Many of the Greek city states were considerable trading centres. They lack any detailed commercial histories. Certainly, no ancient writer thought it consistent with the dignity of history to describe their economic structure and the causes of their commercial greatness. But this casual anecdote must stand in place of the unwritten histories as evidence for thriving and sophisticated financial economies.

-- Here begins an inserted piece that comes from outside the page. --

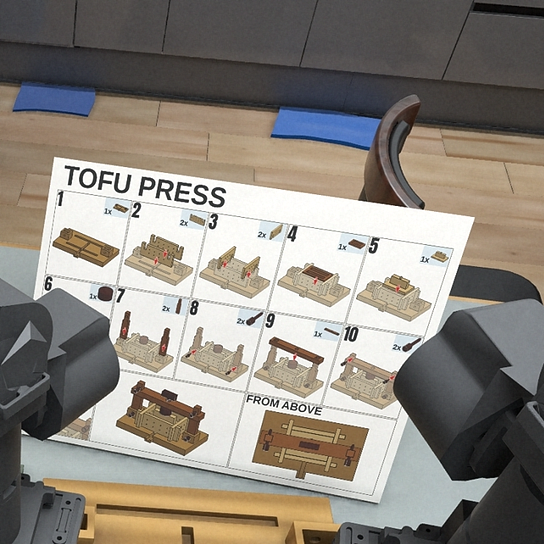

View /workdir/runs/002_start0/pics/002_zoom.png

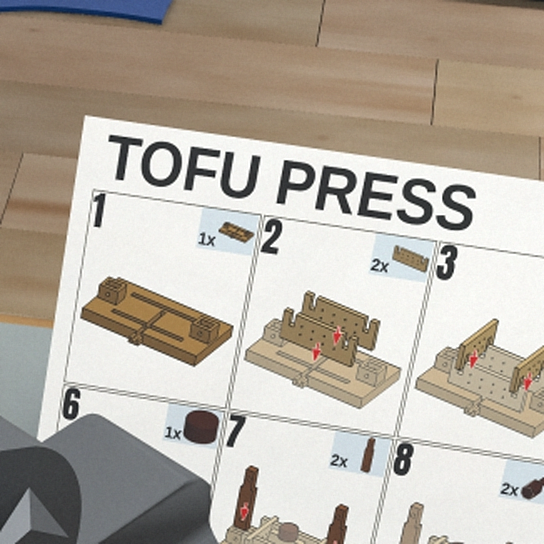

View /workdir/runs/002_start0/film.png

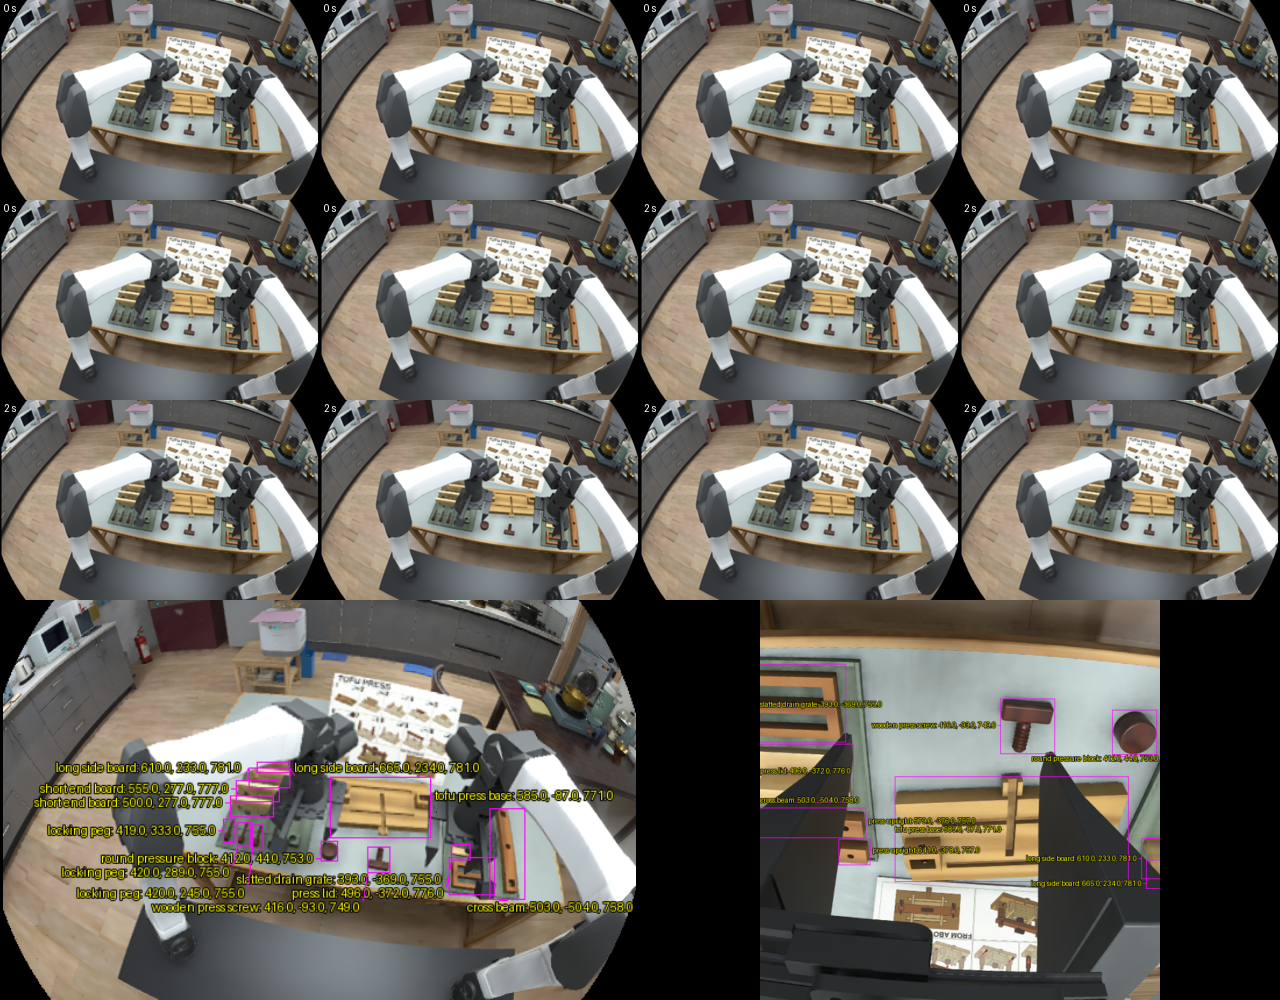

Integrated Markets in Capital and Land: The Financial Crisis of 33 AD

Let us next take a brief but important notice in Tacitus, for the year 33 AD:

Meanwhile a powerful host of accusers fell with sudden fury on the class which systematically increased its wealth by usury in defiance of a law passed by Caesar the Dictator defining the terms of lending money and of holding estates in Italy, a law long obsolete because the public good is sacrificed to private interest. The curse of usury was indeed of old standing in Rome and a most frequent cause of sedition and discord, and it was therefore repressed even in the early days of a less corrupt morality. First, the Twelve Tables prohibited any one from exacting more than 10 per cent., when, previously, the rate had depended on the caprice of the wealthy. Subsequently, by a bill brought in by the tribunes, interest was reduced to half that amount, and finally compound interest was wholly forbidden. A check too was put by several enactments of the people on evasions which, though continually put down, still, through strange artifices, reappeared. On this occasion, however, Gracchus, the praetor, to whose jurisdiction the inquiry had fallen, felt himself compelled by the number of persons endangered to refer the matter to the Senate. In their dismay the senators, not one of whom was free from similar guilt, threw themselves on the emperor’s indulgence. He yielded, and a year and six months were granted, within which every one was to settle his private accounts conformably to the requirements of the law.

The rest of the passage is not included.